Let me think. Oh yeah! President Clinton was impeached, too, for obstruction of justice.

And the drama continues to mount.

Bill Clinton paid the price for his misbehavior

We’re talking these days about sexual predation, abuse, assault, harassment. Men do behave badly at times. A number of men in powerful positions have been accused of that bad behavior.

I feel the need to set the record straight on one powerful man who once was in the news because of his misdeeds.

Republicans keep harping on former President Bill Clinton’s misbehavior while he was in the White House. They use that historical context to “defend” the actions of one currently prominent GOP politician, U.S. Senate candidate Roy Moore of Alabama, who’s been accused of sexual abuse involving underage girls.

These Republicans, some of whom are friends of mine — and even a family member — wonder why President Clinton got a pass when he was messing around with Monica Lewinsky, a young White House intern in the late 1990s.

I must remind them: President Clinton got impeached. The House of Representatives — led by its GOP majority — impeached the president because he lied under oath to a federal grand jury that was snooping around, looking for something to stick to the president. The special counsel, Kenneth Starr, uncovered the Clinton-Lewinsky relationship, summoned the president to testify to the grand jury, asked him whether he had an sexual relationship with Lewinsky.

Clinton said “no.” That was untrue. Thus, the House had its grounds for impeachment: perjury. The president was humiliated. His wife became, shall we say, quite angry with him.

Did the president get off scot-free? Hardly. He paid a huge political price in the moment.

The U.S. Senate put him on trial. Senators acquitted him. Thus, the president was allowed to serve out the remainder of his second term in office.

Yes, there were other allegations. Clinton did settle with one of the accusers. He was stripped of his law license in Arkansas.

There’s no doubt that the former president has reclaimed his political standing.
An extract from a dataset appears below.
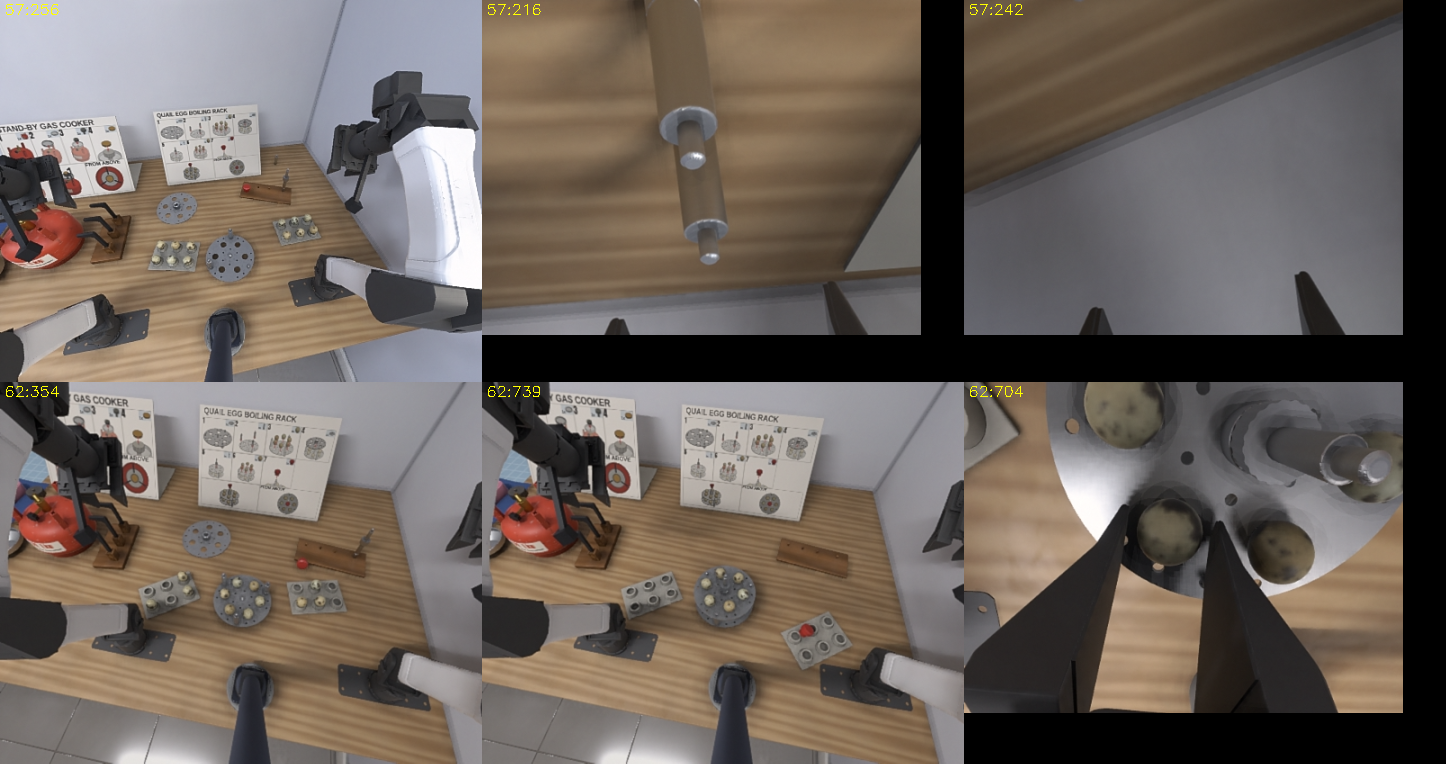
Time does have a way of putting some matters into different contexts.

However, the notion that Bill Clinton did not pay a price for his misbehavior is a canard those who still despise him are using to divert attention from the issue of the moment, which involves the conduct of the current crop of high-powered men.

Kenneth Starr: The King of Irony

Leave it to Kenneth Starr to make one of the more ironic declarations about the unfolding investigation into Donald J. Trump’s alleged involvement with Russian election hackers.

Starr has cautioned special counsel Robert Mueller to avoid going onto a “fishing expedition” in his search for the truth behind whether Trump’s presidential campaign had any improper dealings with Russians seeking to meddle in our 2016 election.

Mueller needs to keep his mission focused, Starr said. He shouldn’t allow it to wander onto unplowed ground.

Well now. How does one respond to that?

Let’s try this.

Kenneth Starr became a master judicial fisherman in the 1990s when he was selected as special counsel to investigate a real estate deal called Whitewater involving President and Mrs. Clinton. He came up with nothing there. Then he sauntered off into a sexual harassment charge leveled against the president by Paula Jones. Then he found something else, which was a relationship the president was having with a White House intern.

Real estate deal leads to sexual harassment, which then leads to a sexual relationship. Impeachment followed all of that.

Is the current special counsel headed down the same path? I haven’t a clue.

Kenneth Starr, though, proved to us all that these investigations can hit pay dirt even as they wander hither and yon.

The comic aspect of this whole discussion is that someone such as Starr would issue a word of caution for one of his legal descendants about a “fishing expedition.”